Writing Your Own Rabbi’s Manual (or, Can A MacBook Be An Instrument of God?)

Writing Your Own Rabbi’s Manual (or, Can A MacBook Be An Instrument of God?) December 22, 2014
Photo courtest of Unsplash.com
Photo courtesy of Unsplash.com

This story has three parts:

It’s just a mezuzah. No big deal.

Do rabbis really do this junk?

Can a MacBook be an instrument of God?

Let’s begin…

It’s just a mezuzah. No big deal.

I’ve been asked to officiate the affixing of a mezuzah to the doorpost of a woman’s home.* To be honest, there is not much of a reason to have a rabbi participate in this. Anyone with a home and a mezuzah can do this. It’s one blessing: no big deal.

However, I was asked, and thus I’ll be there.

Technically, there is a series of blessings one can do when affixing a mezuzah called Chanukat HaBayit (Dedication of the Home). Ironic, given the fact that it’s Chanukkah, which also means dedication.

This series of blessings and kind words is meant to kickstart a Jewish home. You are now officially in this space, and like most things in Judaism, we bring the mundane into the realm of the sacred through blessing.

The problem here is that the Chanukat HaBayit ceremony is a bit…well…Protestant sounding.

Do rabbis really believe this junk?

I have two rabbis manuals: Moreh Derekh, the Conservative manual that one of my rabbis taught me to lead from, and Ma ‘Gele Tsedek, a Reform manual that my friend and colleague told me to get that was “much more useful” than what I had been taught on.

The truth is, neither of them is particularly good for the kind of rabbinical work I do.

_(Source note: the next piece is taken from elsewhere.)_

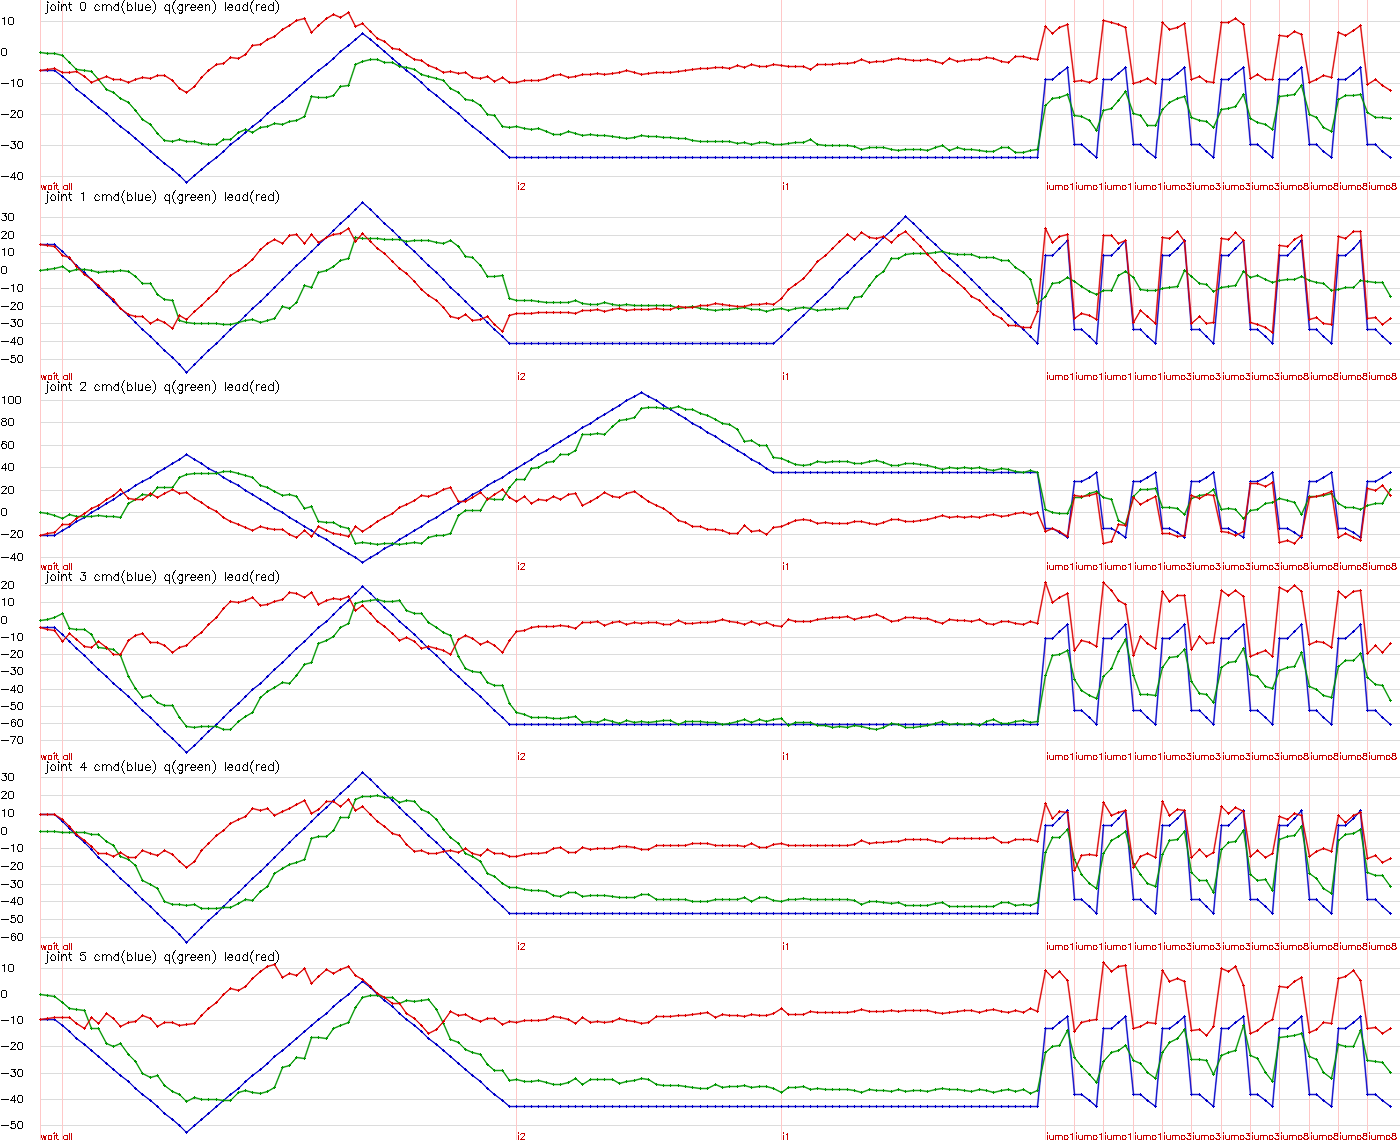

Like most of the Jewish world, the people I serve do not fit comfortably in the Reform/Conservative/Orthodox box. Many of them do not fit well into the Jewish box, let alone these affiliations. They are non-Jews who know a guy named Patrick who is a rabbi and can say a few nice things to make something special. They are atheists who cannot stand it when rabbis talk about God, but somehow their friend Patrick can say it in a way that doesn’t sound grating to one’s rational mind. Perhaps they are mystical, JuBu (Jewish-Buddhists) who don’t even want a rabbi, but just need a Jewish text forwarded to them for their own private use. Sorry Ma ‘Gele Tsedek and Moreh Derech, but you totally fail in this department.

Truth be told, I find myself readings these manuals and saying to myself, “do rabbis really do this junk?” One manual suggested that for a Chanukat HaBayit ceremony, you bring wine and challah bread to make the event more festive. Yeah, I can see it now: walking up to someone’s house with a loaf of bread and a bottle of Two Buck Chuck won’t look weird at all. Other ceremonies in the manuals read like the liturgy from a Presbyterian church in the late 1800’s. Without any updating, a rabbi performing these rituals will look like a total relic of the past, which really doesn’t help the “religion is not relevant to my life” battle that clergy are currently fighting.

Can a MacBook be an instrument of God?

Quickly in my rabbinical career, I found myself having to write my own ceremonies. For a guy who writes a lot, one would think this would be easy. Heck, I contributed to many a crowd-sourced siddurim at PunkTorah. But I have always had trouble with this. I take what I do seriously (even if it seems like I don’t take myself seriously at all). I will spend hours meditating on whether I have done right by God in any text I have written for ceremonial purposes. I also ask myself whether or not the service will bring people into the kind of spiritual frame of mind that I am trying to achieve. Words are terribly tricky: one false move, one small assumption, one misuse of a term, and your service will be derailed.

This comes with another big question: can a MacBook be an instrument of God? When I write, I think back to the original authors of the great, Jewish texts that I admire, who scribed with a passion that can only come from feeling the presence of the Divine. Seated before parchment with ink and light from oil lamps, these great writers toiled over every letter, trying to bring holiness from their hearts, to their hands, and to all of us. That is really…freaking…huge. And often, I feel like I cannot live up to it.

As I write a service, even a short one like Chanukat HaBayit, I stare at my computer screen, whispering the words of the Amidah, Judaism’s standing prayer, “may the words of my mouth and the meditations of my heart be pleasing to you.”

Pleasing to myself, probably.
Pleasing to others, hopefully.
Pleasing to God, ultimately.

*Note: Although I am a blogger, I do keep aspects of my “offline” life private. Some details were altered in the story to protect privacy, but this doesn’t affect my point.